Morgan had found himself thinking about her a lot before her visit ended last year, and he’d been in a fighting mood all that summer because he hadn’t realized before she left that he wanted her. Then she hadn’t come last winter and his interests had turned elsewhere, nothing serious, but he’d buried his feelings for Cassie, forgot about them — until she’d showed up again.
Strangely, upon his seeing her again, it was like the first time, nothing much to make a man sit up and take notice. He thought he must have been a bit crazy the previous year to have let her into his thoughts and even his sexual fantasies. But it had taken less than six months for his feelings to turn around this time. He was back to wanting her within the first month of her arrival, and he was serious enough about it to ask his pa’s permission to marry her.

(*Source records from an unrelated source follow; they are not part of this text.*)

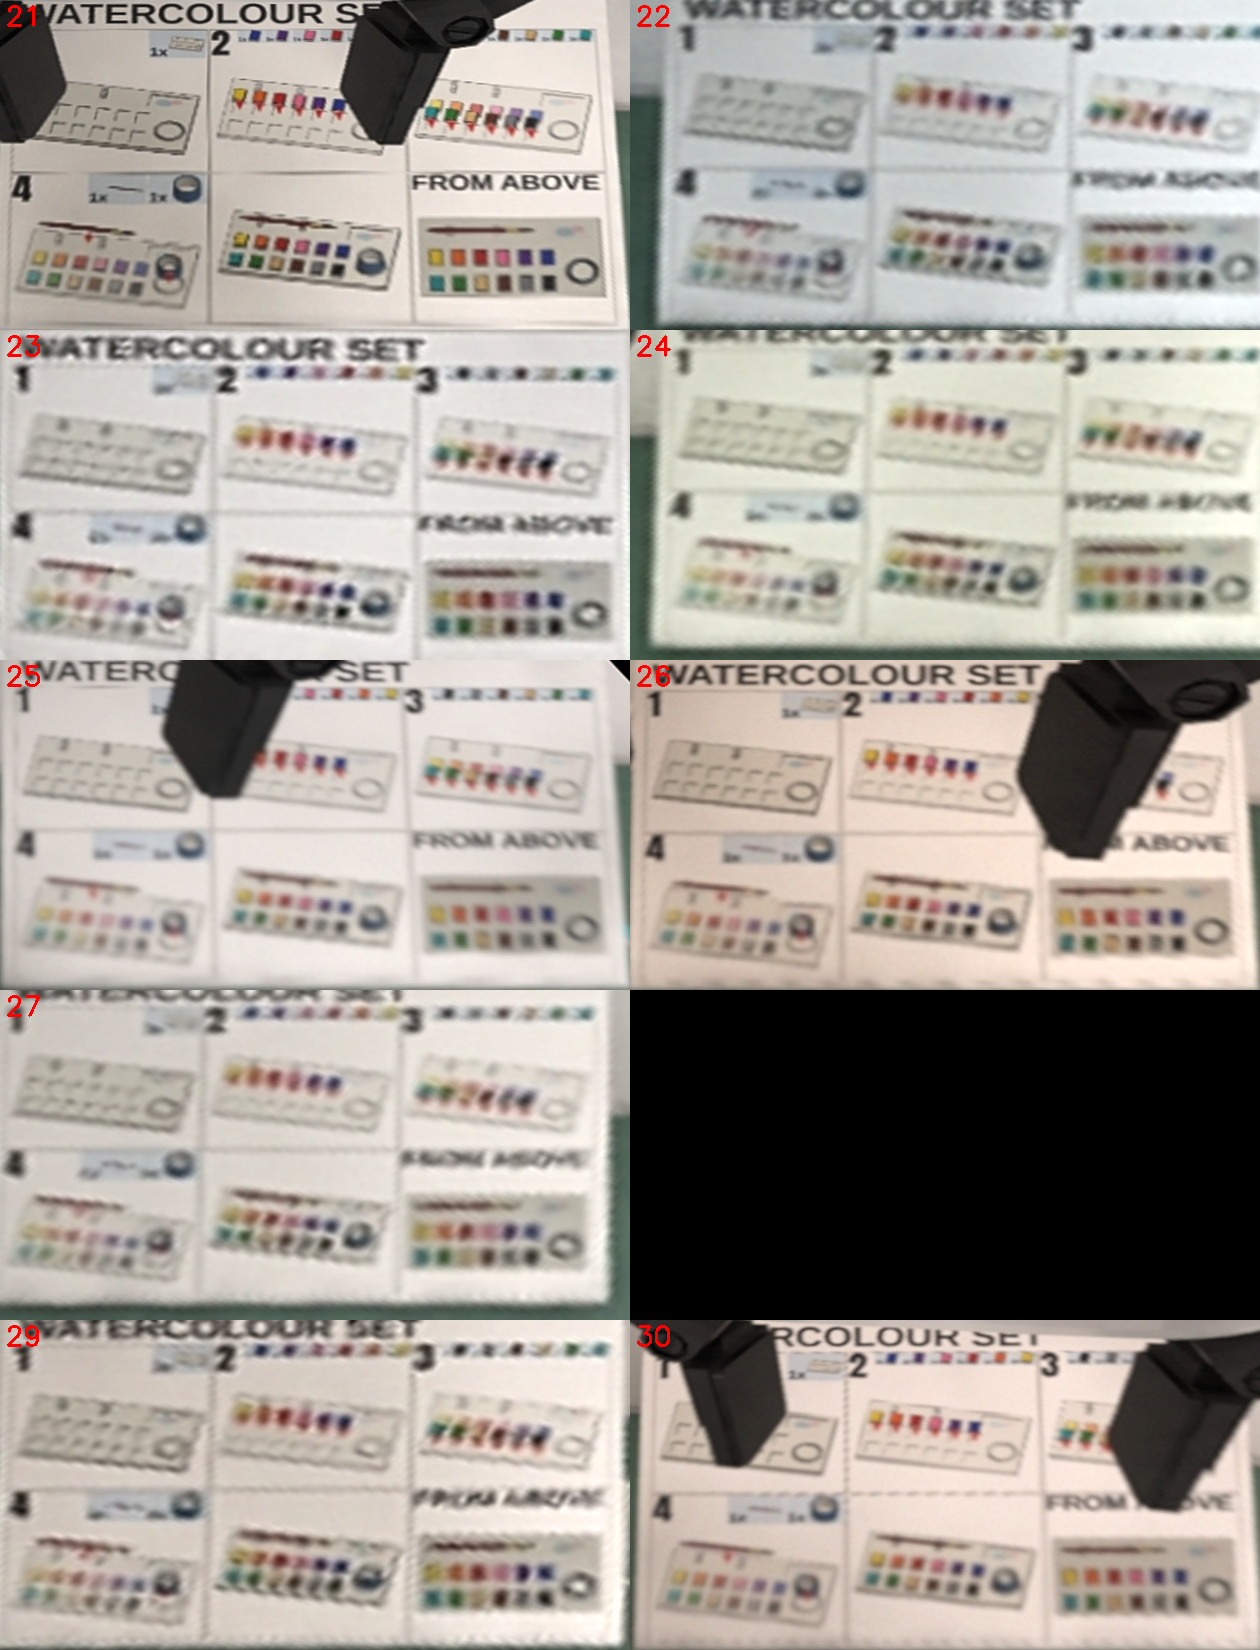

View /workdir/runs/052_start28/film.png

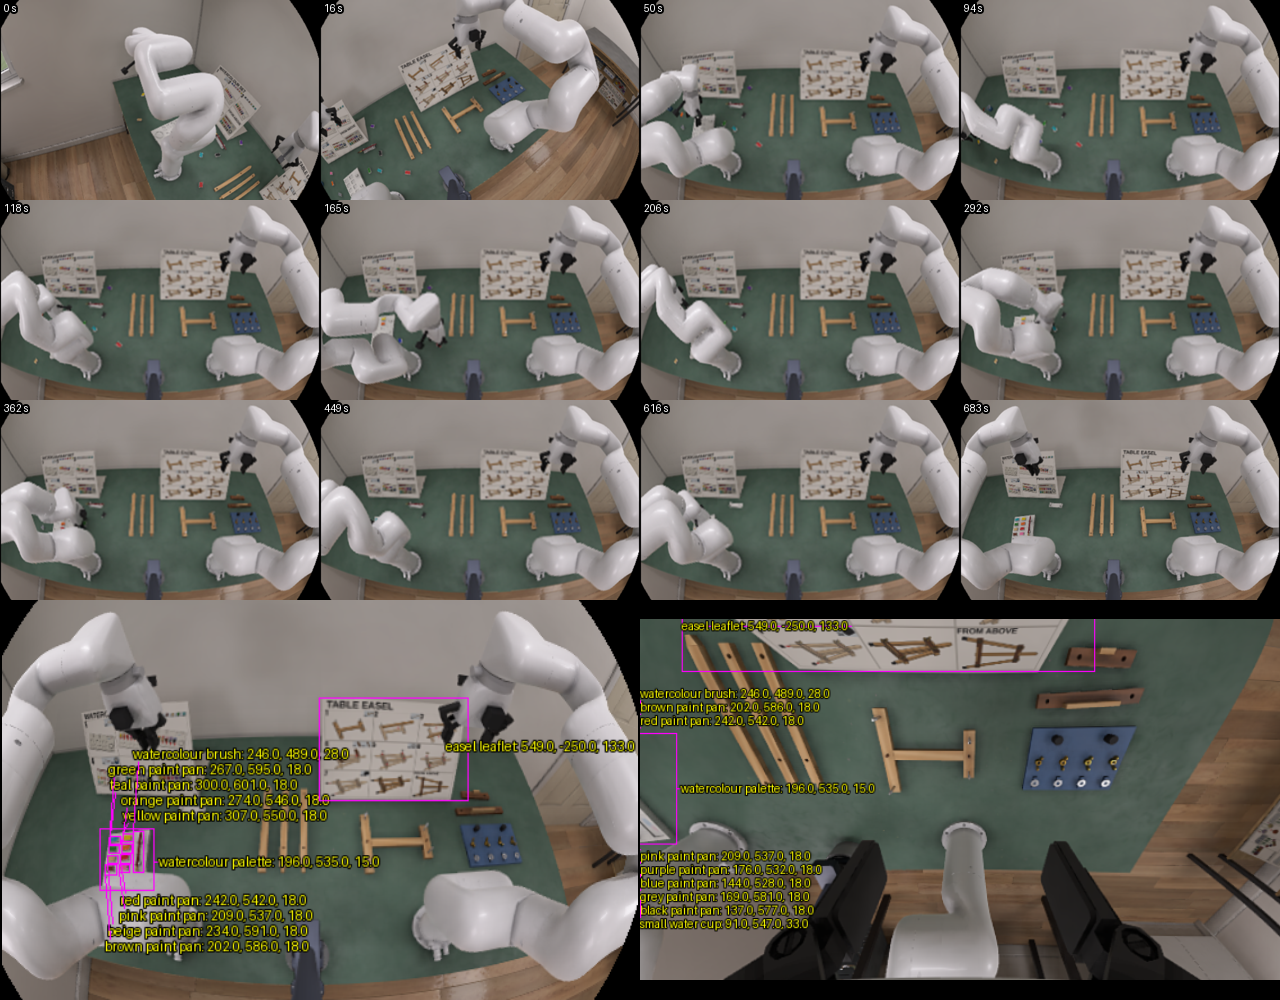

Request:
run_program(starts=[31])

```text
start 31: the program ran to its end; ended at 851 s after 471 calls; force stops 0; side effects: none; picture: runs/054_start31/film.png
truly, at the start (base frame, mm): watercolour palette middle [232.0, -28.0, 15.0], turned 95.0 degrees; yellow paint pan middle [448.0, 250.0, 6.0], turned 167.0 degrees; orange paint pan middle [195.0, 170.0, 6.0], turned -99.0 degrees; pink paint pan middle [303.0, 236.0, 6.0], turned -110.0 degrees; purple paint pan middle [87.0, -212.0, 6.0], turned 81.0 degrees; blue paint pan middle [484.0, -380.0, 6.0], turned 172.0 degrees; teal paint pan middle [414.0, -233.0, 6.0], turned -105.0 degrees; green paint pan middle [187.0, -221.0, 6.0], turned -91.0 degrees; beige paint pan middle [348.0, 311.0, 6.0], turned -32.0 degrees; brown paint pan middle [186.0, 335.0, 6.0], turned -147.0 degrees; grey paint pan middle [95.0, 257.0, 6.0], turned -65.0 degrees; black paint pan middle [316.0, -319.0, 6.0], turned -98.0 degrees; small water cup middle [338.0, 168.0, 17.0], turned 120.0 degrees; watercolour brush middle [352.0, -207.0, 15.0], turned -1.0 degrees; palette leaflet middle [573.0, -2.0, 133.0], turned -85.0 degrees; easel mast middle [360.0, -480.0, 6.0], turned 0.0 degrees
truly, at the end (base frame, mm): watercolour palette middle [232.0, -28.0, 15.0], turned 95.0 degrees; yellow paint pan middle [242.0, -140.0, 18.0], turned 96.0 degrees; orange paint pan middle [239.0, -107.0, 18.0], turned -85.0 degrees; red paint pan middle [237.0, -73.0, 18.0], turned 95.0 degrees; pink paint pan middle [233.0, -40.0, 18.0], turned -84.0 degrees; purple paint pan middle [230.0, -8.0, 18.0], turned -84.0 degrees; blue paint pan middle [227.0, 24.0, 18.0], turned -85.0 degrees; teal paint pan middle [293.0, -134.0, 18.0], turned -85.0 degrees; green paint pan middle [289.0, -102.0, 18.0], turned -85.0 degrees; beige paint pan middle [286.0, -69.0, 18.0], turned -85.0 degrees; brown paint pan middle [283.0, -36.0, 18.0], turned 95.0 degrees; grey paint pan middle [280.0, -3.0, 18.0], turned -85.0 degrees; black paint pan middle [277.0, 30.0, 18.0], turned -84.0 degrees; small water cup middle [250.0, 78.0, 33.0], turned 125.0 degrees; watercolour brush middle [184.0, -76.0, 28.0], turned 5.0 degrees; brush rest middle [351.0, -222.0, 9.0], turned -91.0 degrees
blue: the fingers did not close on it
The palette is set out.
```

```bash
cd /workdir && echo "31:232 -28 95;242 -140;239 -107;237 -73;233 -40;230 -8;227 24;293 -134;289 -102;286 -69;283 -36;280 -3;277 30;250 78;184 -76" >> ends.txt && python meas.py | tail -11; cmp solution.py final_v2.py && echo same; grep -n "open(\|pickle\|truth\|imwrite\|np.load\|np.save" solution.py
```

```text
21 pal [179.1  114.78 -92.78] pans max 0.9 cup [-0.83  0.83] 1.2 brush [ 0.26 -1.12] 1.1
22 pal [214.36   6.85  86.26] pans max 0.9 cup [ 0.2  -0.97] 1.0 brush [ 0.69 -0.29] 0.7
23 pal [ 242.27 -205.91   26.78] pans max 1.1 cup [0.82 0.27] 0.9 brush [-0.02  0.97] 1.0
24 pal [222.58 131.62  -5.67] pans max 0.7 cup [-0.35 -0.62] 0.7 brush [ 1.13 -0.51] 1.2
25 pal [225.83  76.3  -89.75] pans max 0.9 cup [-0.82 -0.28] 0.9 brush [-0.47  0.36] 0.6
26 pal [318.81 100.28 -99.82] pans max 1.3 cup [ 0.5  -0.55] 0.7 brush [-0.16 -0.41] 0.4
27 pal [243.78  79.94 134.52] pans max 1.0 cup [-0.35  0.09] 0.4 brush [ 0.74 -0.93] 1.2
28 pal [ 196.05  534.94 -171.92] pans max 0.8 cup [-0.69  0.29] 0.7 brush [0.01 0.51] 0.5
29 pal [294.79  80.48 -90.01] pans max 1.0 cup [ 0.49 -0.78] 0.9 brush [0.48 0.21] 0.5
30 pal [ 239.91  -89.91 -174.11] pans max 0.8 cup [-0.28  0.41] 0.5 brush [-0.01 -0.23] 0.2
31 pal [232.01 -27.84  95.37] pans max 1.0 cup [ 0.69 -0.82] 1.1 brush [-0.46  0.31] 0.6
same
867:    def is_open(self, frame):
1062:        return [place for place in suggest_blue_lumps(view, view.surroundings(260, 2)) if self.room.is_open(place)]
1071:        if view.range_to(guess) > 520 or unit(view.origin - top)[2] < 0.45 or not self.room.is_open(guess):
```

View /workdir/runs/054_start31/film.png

It was telling of R. J. MacKauley’s hold over his sons that his approval was the only one they considered needful for whatever they wanted. Charles Stuart’s blessing on the courtship of his daughter was secondary, Cassie’s not even considered. MacKauley men were unbelievably arrogant when it came to taking some things for granted.
That was one of the things R. J. held against Cassie, that she’d managed somehow to convince his youngest son to break from tradition and do as he damn well pleased, without R. J.‘s permission. That what Clayton “pleased doing” was with an enemy just threw salt on the open wound. But Morgan’s wound was open and festering, too, because he still wanted Cassie and knew he’d never have her now.
He didn’t blame his father, who was too rigid and set in his ways to change. He didn’t blame a feud that he didn’t even know the cause of, but that had been going on for as long as he could remember. He blamed Cassie for butting her nose in where it didn’t belong. If he had married her, he would have broken her of that interfering habit she had. Now he’d never have the chance.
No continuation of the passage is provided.